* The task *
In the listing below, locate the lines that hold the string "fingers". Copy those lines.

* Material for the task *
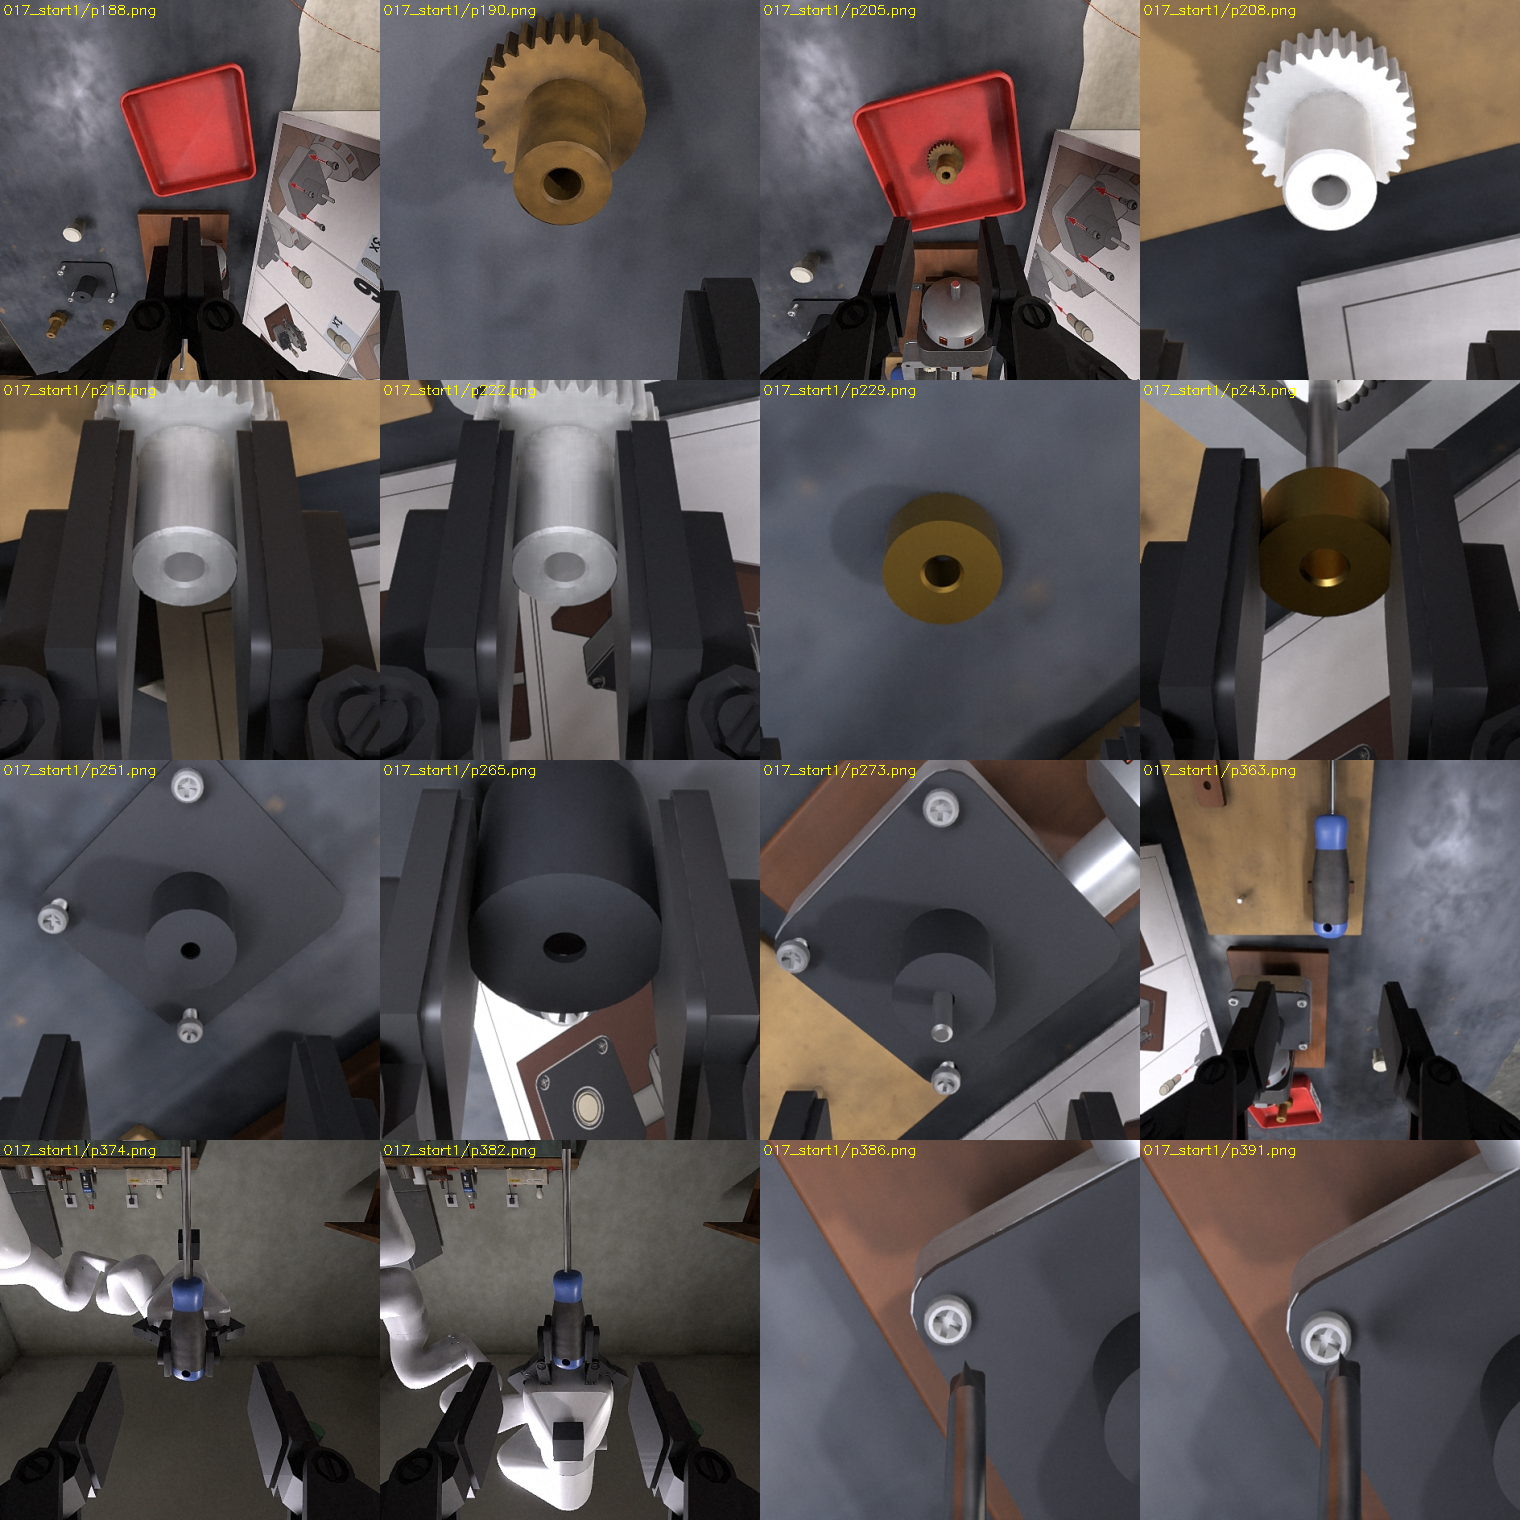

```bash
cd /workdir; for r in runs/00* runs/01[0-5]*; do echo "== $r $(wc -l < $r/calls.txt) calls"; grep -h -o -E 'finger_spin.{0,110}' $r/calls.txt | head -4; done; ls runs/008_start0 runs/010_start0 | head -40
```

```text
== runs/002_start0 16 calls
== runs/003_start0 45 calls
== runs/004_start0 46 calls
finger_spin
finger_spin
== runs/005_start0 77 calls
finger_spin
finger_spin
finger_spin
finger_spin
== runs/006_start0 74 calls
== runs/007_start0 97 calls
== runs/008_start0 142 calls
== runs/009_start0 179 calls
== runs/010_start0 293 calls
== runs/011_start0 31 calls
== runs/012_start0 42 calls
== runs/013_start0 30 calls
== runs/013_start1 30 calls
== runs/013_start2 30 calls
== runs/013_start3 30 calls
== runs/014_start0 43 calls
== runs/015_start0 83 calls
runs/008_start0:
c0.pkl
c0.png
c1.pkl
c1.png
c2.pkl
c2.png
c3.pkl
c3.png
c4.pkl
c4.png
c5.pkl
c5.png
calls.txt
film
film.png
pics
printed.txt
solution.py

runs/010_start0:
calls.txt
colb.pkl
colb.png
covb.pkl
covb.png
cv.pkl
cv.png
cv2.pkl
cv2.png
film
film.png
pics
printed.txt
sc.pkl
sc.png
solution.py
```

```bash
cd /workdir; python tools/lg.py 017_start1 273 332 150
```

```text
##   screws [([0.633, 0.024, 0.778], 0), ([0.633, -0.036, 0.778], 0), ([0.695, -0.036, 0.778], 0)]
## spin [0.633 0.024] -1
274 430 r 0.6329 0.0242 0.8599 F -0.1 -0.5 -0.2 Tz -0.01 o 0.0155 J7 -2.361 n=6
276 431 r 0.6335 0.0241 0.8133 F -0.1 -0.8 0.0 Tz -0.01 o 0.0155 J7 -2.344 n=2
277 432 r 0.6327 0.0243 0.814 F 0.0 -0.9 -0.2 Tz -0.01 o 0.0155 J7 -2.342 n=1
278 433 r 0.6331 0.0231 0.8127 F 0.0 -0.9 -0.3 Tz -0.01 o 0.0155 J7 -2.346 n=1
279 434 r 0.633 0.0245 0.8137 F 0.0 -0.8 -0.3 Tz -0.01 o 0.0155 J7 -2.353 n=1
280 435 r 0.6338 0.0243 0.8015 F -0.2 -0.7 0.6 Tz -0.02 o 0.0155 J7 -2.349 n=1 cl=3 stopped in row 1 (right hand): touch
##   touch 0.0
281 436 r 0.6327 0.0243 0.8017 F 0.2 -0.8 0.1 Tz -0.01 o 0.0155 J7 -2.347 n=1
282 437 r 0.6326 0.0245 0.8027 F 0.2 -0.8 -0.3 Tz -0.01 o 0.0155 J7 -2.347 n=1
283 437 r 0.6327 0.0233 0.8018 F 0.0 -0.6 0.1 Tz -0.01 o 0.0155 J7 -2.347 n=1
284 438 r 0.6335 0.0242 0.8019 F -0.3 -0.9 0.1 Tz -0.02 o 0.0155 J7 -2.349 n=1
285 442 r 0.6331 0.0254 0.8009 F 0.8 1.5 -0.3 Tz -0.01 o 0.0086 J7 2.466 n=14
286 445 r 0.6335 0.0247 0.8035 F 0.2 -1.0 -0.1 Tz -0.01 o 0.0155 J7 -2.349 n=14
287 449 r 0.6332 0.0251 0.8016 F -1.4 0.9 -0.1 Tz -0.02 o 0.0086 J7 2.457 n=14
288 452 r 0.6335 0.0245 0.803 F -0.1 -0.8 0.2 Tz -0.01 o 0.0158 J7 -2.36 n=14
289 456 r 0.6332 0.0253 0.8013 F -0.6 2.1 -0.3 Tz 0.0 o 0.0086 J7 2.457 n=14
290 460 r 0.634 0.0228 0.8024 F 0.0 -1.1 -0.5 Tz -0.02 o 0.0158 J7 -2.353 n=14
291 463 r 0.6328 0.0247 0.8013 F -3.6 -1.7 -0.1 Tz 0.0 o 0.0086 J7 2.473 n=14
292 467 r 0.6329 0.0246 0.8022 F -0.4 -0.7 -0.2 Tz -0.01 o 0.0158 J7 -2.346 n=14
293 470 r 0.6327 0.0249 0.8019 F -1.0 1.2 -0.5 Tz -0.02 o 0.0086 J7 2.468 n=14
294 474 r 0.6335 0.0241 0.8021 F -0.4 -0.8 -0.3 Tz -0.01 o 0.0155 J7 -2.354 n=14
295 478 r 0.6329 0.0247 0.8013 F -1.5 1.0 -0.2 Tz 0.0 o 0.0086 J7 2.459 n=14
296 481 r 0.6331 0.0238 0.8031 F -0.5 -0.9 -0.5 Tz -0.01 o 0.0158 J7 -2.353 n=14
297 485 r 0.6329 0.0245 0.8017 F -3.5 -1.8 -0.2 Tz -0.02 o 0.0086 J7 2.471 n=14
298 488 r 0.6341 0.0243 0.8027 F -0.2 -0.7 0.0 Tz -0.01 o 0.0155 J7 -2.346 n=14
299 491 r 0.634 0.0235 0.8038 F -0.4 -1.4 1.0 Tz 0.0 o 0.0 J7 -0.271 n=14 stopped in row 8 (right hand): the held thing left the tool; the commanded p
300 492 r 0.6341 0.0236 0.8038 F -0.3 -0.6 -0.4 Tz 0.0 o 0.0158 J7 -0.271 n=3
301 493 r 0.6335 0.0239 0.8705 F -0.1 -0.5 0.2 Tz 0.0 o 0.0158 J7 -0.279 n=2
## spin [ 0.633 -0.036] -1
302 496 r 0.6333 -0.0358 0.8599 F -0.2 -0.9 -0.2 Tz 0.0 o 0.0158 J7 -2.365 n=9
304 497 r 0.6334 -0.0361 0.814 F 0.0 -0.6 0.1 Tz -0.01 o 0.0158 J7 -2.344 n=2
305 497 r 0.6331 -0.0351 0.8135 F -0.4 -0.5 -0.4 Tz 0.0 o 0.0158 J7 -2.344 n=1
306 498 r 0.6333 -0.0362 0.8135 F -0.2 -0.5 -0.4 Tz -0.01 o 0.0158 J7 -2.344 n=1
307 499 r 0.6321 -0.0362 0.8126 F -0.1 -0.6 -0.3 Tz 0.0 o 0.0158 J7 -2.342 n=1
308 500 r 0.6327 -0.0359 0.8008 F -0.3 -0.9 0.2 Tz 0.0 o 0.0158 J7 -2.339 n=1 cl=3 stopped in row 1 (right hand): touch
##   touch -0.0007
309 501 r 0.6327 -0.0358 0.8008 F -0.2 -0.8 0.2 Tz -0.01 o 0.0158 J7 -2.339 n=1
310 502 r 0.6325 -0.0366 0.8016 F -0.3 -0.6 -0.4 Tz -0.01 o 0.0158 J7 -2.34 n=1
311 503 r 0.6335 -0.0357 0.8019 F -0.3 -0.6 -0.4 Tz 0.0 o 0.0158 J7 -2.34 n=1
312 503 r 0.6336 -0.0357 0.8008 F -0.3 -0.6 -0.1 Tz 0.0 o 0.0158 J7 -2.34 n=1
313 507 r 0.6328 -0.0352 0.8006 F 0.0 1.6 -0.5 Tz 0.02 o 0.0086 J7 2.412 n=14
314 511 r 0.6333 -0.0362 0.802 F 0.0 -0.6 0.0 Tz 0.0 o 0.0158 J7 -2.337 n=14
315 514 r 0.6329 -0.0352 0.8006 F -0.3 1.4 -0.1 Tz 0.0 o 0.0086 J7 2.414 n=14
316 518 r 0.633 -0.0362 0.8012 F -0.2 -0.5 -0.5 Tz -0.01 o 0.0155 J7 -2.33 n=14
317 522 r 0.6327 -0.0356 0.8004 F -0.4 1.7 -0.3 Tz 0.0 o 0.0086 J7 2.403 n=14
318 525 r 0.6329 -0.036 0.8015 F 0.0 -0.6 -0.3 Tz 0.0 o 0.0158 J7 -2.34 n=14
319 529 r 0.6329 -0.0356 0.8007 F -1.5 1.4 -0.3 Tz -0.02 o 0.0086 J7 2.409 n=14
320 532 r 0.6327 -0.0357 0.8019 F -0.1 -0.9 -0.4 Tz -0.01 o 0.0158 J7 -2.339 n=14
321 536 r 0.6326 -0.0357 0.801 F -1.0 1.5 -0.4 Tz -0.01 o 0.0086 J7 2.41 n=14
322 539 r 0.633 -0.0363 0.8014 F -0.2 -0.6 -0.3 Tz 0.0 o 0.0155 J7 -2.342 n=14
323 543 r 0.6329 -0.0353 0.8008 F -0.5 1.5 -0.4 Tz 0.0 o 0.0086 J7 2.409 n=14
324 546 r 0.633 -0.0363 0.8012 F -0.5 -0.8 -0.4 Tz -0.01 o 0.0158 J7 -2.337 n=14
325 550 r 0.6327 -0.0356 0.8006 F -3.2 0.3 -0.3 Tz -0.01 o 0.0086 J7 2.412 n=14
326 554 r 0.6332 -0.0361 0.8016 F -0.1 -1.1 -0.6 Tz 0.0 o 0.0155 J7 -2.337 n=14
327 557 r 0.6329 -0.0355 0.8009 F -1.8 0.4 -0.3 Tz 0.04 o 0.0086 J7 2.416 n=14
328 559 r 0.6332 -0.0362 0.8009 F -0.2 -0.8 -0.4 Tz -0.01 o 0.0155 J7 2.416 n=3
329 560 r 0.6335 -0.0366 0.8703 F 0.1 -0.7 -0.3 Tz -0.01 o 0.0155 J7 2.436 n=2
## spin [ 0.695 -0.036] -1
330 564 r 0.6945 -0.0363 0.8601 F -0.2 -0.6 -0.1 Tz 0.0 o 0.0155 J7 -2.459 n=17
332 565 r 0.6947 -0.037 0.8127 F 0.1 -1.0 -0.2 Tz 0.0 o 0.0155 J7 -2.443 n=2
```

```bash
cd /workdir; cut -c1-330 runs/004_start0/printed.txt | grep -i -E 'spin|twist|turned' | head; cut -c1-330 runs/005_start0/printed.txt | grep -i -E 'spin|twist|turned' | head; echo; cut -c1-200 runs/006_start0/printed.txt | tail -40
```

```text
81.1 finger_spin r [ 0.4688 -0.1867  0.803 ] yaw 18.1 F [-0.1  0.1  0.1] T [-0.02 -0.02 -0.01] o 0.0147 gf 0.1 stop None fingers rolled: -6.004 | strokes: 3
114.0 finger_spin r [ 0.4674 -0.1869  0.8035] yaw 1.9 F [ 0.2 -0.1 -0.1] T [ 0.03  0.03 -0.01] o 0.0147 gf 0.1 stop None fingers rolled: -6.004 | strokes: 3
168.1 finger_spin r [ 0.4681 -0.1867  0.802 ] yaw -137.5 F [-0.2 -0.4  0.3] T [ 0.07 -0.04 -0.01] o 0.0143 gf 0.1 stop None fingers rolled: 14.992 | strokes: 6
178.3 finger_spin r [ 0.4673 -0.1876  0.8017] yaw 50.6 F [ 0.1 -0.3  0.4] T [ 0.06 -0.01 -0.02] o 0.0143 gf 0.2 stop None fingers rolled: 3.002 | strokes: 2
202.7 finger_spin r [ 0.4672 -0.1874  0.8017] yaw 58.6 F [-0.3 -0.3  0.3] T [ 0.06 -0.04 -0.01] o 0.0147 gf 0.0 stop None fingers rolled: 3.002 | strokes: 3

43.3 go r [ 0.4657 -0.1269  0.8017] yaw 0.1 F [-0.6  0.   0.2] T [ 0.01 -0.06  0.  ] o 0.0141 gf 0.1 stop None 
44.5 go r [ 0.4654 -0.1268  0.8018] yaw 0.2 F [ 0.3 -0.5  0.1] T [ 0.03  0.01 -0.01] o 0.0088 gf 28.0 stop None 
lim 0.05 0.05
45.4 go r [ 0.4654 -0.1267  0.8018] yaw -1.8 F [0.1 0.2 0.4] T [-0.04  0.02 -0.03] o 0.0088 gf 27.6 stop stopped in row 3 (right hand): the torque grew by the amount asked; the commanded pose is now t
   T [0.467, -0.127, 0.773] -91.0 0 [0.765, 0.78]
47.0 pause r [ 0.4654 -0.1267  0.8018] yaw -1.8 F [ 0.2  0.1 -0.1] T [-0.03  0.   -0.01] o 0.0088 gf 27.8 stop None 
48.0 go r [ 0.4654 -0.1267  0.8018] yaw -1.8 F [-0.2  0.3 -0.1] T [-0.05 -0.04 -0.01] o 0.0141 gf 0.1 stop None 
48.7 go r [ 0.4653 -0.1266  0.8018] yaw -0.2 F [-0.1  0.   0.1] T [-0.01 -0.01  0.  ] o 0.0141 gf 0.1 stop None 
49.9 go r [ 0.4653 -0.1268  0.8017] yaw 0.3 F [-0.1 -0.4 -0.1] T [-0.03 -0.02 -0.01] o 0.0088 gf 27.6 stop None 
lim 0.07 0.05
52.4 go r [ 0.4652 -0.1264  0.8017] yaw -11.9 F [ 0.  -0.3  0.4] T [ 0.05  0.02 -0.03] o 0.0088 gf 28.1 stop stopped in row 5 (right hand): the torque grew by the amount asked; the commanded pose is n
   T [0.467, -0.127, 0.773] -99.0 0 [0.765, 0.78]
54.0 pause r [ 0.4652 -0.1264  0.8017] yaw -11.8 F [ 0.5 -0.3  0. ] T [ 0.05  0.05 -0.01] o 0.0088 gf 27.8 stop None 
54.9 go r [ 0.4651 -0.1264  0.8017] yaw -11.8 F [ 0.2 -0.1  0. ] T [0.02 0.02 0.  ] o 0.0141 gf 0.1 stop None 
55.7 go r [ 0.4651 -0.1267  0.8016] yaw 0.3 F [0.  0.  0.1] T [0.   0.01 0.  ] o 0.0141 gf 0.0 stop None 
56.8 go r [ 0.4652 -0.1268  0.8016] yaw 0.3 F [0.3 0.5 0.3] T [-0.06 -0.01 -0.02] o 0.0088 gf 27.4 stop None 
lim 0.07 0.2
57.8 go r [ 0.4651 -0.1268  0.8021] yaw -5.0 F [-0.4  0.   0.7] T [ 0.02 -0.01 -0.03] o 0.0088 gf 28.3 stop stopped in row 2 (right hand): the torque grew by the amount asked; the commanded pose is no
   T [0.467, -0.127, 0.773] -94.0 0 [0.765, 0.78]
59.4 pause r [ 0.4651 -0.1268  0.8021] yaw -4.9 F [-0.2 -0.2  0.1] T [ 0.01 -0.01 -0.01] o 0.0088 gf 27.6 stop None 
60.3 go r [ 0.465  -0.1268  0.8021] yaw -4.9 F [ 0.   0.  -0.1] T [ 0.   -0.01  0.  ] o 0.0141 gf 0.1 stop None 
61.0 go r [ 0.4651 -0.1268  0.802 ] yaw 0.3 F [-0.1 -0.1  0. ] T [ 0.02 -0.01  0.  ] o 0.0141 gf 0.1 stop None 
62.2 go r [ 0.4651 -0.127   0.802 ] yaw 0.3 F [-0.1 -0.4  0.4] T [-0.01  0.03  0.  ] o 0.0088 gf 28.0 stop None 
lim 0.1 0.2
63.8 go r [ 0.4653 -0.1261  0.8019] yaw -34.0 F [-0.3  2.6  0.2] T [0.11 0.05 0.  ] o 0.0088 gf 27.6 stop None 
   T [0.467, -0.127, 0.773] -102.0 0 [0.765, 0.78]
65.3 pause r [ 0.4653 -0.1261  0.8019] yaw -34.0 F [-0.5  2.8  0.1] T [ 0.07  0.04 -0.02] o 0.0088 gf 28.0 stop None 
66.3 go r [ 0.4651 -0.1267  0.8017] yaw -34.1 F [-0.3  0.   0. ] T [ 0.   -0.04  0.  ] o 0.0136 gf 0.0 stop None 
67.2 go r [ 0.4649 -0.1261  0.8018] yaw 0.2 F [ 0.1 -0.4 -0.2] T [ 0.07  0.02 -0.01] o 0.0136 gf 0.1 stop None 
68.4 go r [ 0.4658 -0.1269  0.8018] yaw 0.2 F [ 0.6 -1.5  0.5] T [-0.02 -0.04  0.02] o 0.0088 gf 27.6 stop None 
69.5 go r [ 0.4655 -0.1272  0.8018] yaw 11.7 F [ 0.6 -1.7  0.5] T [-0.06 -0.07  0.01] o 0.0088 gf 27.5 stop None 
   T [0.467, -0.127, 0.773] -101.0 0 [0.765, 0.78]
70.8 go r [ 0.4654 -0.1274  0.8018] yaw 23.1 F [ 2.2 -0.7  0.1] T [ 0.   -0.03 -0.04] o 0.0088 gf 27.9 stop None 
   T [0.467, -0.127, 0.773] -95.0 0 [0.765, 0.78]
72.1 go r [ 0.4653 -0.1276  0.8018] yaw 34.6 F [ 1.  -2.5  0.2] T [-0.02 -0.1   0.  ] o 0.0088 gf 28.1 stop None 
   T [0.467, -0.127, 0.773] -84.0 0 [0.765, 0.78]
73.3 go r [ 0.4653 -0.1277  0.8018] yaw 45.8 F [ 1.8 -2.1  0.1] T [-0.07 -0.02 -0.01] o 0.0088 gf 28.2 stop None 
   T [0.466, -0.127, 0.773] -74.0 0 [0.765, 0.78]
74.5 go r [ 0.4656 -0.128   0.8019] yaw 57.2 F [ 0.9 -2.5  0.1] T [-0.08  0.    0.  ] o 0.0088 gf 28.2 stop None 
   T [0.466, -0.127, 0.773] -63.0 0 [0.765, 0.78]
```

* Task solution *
81.1 finger_spin r [ 0.4688 -0.1867  0.803 ] yaw 18.1 F [-0.1  0.1  0.1] T [-0.02 -0.02 -0.01] o 0.0147 gf 0.1 stop None fingers rolled: -6.004 | strokes: 3
114.0 finger_spin r [ 0.4674 -0.1869  0.8035] yaw 1.9 F [ 0.2 -0.1 -0.1] T [ 0.03  0.03 -0.01] o 0.0147 gf 0.1 stop None fingers rolled: -6.004 | strokes: 3
168.1 finger_spin r [ 0.4681 -0.1867  0.802 ] yaw -137.5 F [-0.2 -0.4  0.3] T [ 0.07 -0.04 -0.01] o 0.0143 gf 0.1 stop None fingers rolled: 14.992 | strokes: 6
178.3 finger_spin r [ 0.4673 -0.1876  0.8017] yaw 50.6 F [ 0.1 -0.3  0.4] T [ 0.06 -0.01 -0.02] o 0.0143 gf 0.2 stop None fingers rolled: 3.002 | strokes: 2
202.7 finger_spin r [ 0.4672 -0.1874  0.8017] yaw 58.6 F [-0.3 -0.3  0.3] T [ 0.06 -0.04 -0.01] o 0.0147 gf 0.0 stop None fingers rolled: 3.002 | strokes: 3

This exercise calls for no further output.